A train brought us out of Piedmont and into Liguria through hills, stone tunnels, and technicolor homes. We arrived in Genoa and embarked on a quaint historical tour. As we walked the narrow streets of Old Town, we tasted local treats including Pan Dolce, Panera, and Focaccia Genovese. At Pietro Romanego Fu Stefano, we feasted with eyes on traditional candies made in the same way since 1780. Our tour guide provided samples of what looked like jelly beans, but when placed on the tongue, the coating dissolved, and a rush of flavor exploded. We squealed like children, enjoying the surprise.

La Ricolla farm and vineyard is situated on a hill topped with a 13th century basilica. After making homemade pesto, we enjoyed a wine pairing with bites presented on local slate plates. This winemaker uses only grapes grown on the farm, and here we were, enjoying the wine at a table right next to these grapes. It was as if the juice jumped from the grape directly into our mouths, fresh and amazing. After a brief stop on the coast to dip our toes into the Mediterranean, we headed onward.

Emilia-Romagna

Parmigiano-Reggiano and balsamic are Italian ingredients produced only in this region of Italy. Donning booties and hairnets for a tour and tasting of La Grande, we learned that milk, rennet, and salt are the only ingredients in this complex-tasting cheese used to provide umami flavor in so many dishes.

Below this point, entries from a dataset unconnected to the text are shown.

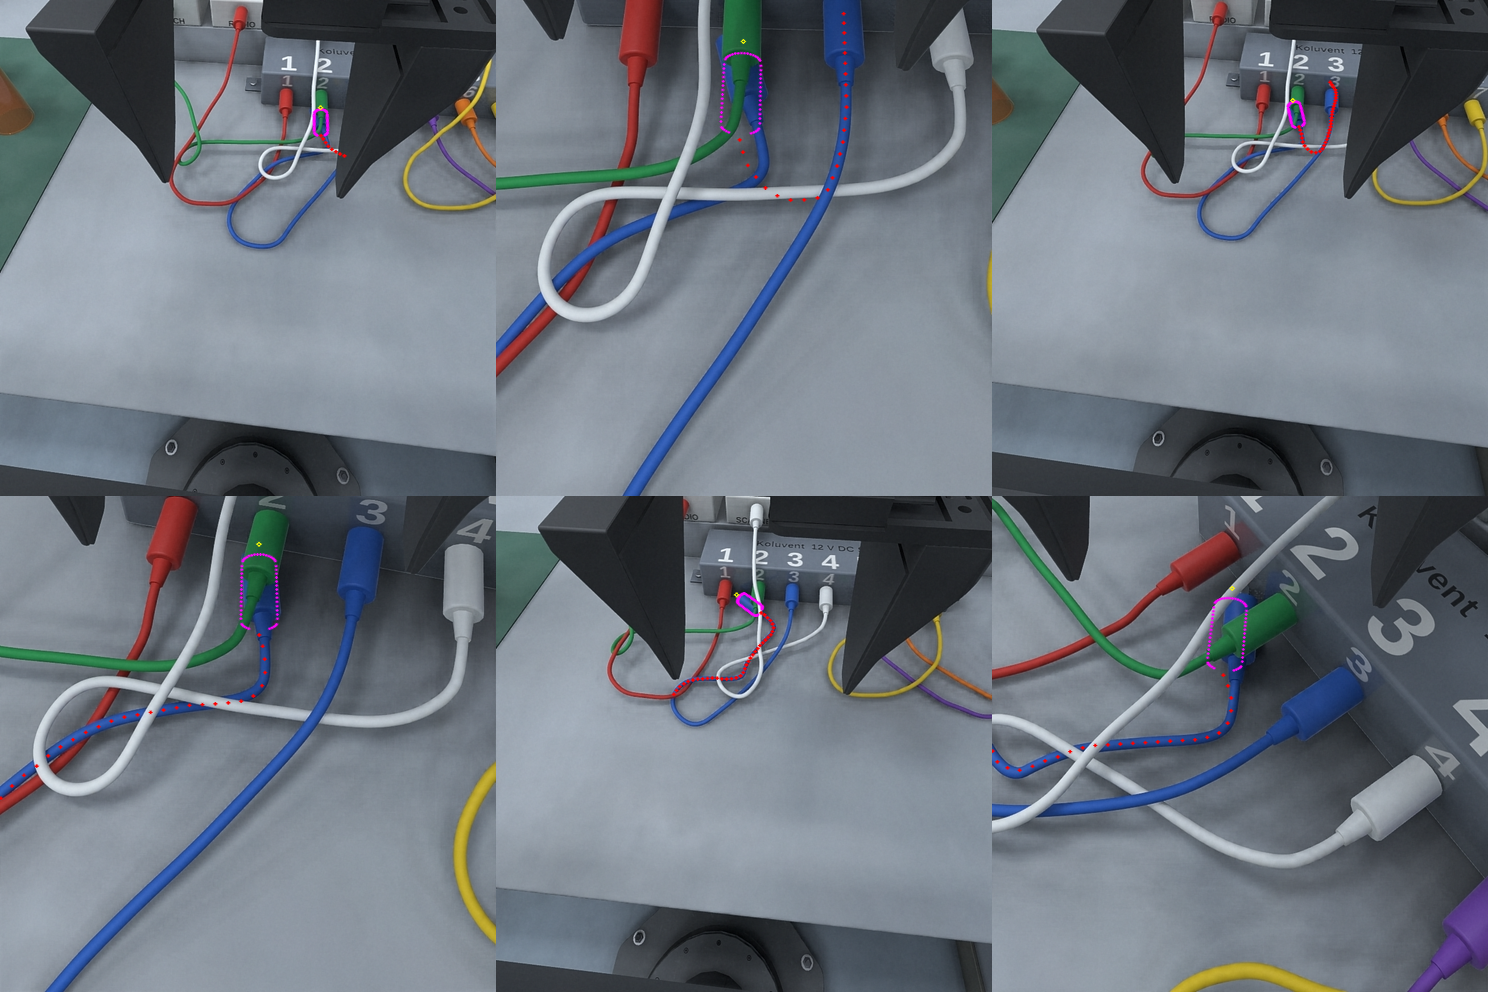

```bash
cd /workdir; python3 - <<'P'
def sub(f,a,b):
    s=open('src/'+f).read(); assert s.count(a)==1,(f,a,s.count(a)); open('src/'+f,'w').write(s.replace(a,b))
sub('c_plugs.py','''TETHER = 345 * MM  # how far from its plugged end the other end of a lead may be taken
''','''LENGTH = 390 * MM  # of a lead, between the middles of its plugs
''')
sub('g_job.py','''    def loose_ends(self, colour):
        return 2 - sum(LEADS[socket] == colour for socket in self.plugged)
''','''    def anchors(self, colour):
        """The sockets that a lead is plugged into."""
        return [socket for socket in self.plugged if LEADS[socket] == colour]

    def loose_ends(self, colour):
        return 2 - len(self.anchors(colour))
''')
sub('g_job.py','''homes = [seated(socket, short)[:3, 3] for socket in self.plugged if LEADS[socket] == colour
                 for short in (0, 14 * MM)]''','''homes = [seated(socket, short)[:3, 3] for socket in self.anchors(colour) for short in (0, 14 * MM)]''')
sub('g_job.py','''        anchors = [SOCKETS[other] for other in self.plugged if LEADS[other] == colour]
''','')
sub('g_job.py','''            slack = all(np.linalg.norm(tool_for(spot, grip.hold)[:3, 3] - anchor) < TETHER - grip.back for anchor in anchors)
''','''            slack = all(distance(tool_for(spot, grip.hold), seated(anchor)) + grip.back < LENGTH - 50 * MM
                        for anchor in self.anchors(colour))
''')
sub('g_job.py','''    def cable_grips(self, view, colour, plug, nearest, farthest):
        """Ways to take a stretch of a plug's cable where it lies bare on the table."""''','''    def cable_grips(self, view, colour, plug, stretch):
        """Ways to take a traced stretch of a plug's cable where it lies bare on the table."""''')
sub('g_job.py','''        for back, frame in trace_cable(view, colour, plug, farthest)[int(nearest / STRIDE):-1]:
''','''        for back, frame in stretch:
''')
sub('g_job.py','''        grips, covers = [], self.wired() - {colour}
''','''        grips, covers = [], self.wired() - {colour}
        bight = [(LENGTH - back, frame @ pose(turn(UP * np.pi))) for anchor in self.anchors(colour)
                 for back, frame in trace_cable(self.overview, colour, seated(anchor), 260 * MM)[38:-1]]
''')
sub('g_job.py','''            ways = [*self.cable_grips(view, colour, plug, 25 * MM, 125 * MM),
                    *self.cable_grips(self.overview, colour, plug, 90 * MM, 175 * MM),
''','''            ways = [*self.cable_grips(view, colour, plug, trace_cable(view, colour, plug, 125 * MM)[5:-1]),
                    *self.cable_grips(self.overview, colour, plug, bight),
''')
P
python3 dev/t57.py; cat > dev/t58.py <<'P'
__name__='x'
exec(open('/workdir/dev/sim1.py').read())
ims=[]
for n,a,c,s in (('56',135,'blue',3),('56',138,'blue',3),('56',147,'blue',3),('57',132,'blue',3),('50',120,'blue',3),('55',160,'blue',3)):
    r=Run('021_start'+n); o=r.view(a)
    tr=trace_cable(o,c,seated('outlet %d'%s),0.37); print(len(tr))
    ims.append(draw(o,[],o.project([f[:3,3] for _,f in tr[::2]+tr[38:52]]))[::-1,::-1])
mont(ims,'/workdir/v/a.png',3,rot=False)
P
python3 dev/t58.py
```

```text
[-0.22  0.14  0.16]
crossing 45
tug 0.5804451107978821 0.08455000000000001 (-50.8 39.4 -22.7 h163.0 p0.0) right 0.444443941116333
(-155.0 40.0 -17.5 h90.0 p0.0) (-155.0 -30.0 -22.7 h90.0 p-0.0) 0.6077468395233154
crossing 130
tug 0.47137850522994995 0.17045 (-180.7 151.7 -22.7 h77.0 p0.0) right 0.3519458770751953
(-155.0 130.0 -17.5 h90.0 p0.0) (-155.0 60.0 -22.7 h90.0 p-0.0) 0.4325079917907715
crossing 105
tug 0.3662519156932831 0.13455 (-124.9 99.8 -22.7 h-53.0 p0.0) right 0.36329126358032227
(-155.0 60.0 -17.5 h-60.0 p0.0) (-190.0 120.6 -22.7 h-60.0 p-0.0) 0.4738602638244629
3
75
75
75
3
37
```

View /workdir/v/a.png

 Next, Leonardi, makers of Aceto Balsamico since 1871. Lambrusco grapes are cooked at 80 degrees C and stored in a large oak barrel until ready to add to rows of small wooden barrels called batteries. Each battery, often named for a family member, comprises a minimum of 5 wooden barrels in decreasing size, used to age the vinegar and impart flavor.

Tuscany/Florence

Our first dining experience in Florence was at L’antica pizzeria da Michele. Bustling, loud, excellent service and delicious food. Worn down and tired, we visited the hotel bar for a nightcap. The bar terrace faces the Duomo, looming breathtaking large against the night sky. The next day, we happened on a tiny 

meat/cheese shop full of locals. Warmly welcomed by the proprietor, we grabbed a glass of wine, a seat in the corner, and used poor Italian to order food. Silly grin on my face, I tucked into the best charcuterie of my life.

One of the first things you learn at MCC ICA as a culinary student is the Chef’s Oath, comprising 15 rules. Rule 10 is Taste Everything, and we did. Rule 3 is Spread Love, evidenced by the ladies in the small Torino enoteca who treated us like family, presenting gratis snacks as we enjoyed our wine, an experienced Chef and teacher who bought drinks for both chef and dishwasher of a small restaurant we clearly overwhelmed, and my favorite, the nightly shared wine and conversation among our diverse group. I am so grateful be a part of this group, the community at the MCC ICA, and the human race. Tired but happy, we returned home, already planning the next adventure.